The meeting takes all of about 30 seconds and Jean-Paul just cold hands over seven and a half grand in cash. Cos that's just how he rolls. Then he wanders off to buy some Buds and the latest Playboy, leaving Holly and Painter Dude to their budding romance. I hate to think what's going to happen when Reverend Ted arrives on the scene. Him and Painter Dude are gonna kick off, I guarantee it.

After a little bit of banter, Painter Dude gets up and leaves to use that thick wad of cash to pay off the mafia hitmen who are hounding his every move. I swear he's not offscreen more than 10 seconds when Tarot Lady wanders in and says 'Oh Holly, Painter Dude has put in a word for you and I'm giving you a job.' Oh yes, Tarot Lady? When exactly?

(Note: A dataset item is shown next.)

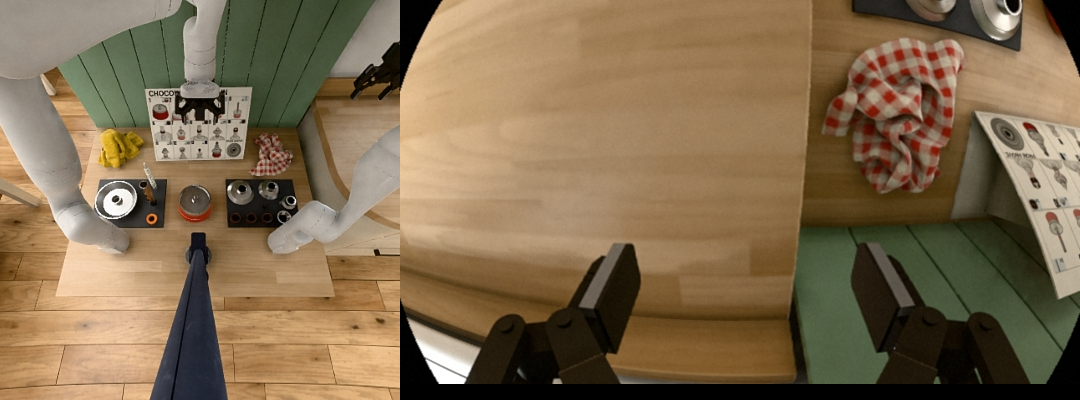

Horrible bit of directing, that. Stands out a mile. If I wasn't so forgiving a soul I might have turned off the show and thrown my laptop out the window, bellowing with rage.

Holly gets all excited and as she gets up to leave; don't ask me where she's going cos I haven't got a clue; she bumps into...

Of all the Day Glo Cafe's in all the world...
It's only fucking Reverend Ted McGinley! Where the hell did he come from, he was talking to her Mum not five minutes ago. What the hell is happening to the passage of time here! I'm GETTING ANNOYED at this WANTON DISREGARD for logical story structure!!

Ahem, anyway, Holly isn't pleased to see him, and screams at him to leave her alone and get out out. I'm sure he'll respectfully abide by her clearly heartfelt request. Yeah. Definitely.

Jean-Paul is back. It seems he and Painter Dude can't go over to the island because Quinto had to take the boat with an urgent message for Raxl. Hmm. Rum.

We scoot on back to the house, where Quinto has already arrived, because TIME IS  MEANINGLESS NOW, and he... walks across the hall towards the cellar door.

There's a flash of lightning.

Look at him there. Al big and Quinto-ey
He pauses to ponder the lightning for a second. Then he walks through the cellar door.

The end.

The fuck was that about? ABSOLUTELY NOTHING HAPPENED IN THIS EPISODE AND THEY STILL BROKE ALL THE LAWS OF SPACE AND TIME TO FIT IT ALL IN. ALL THE NOTHING. BECAUSE NOTHING HAPPENED. THE FUCK!??!

Next episode best be fucking epic, that's all I'm saying.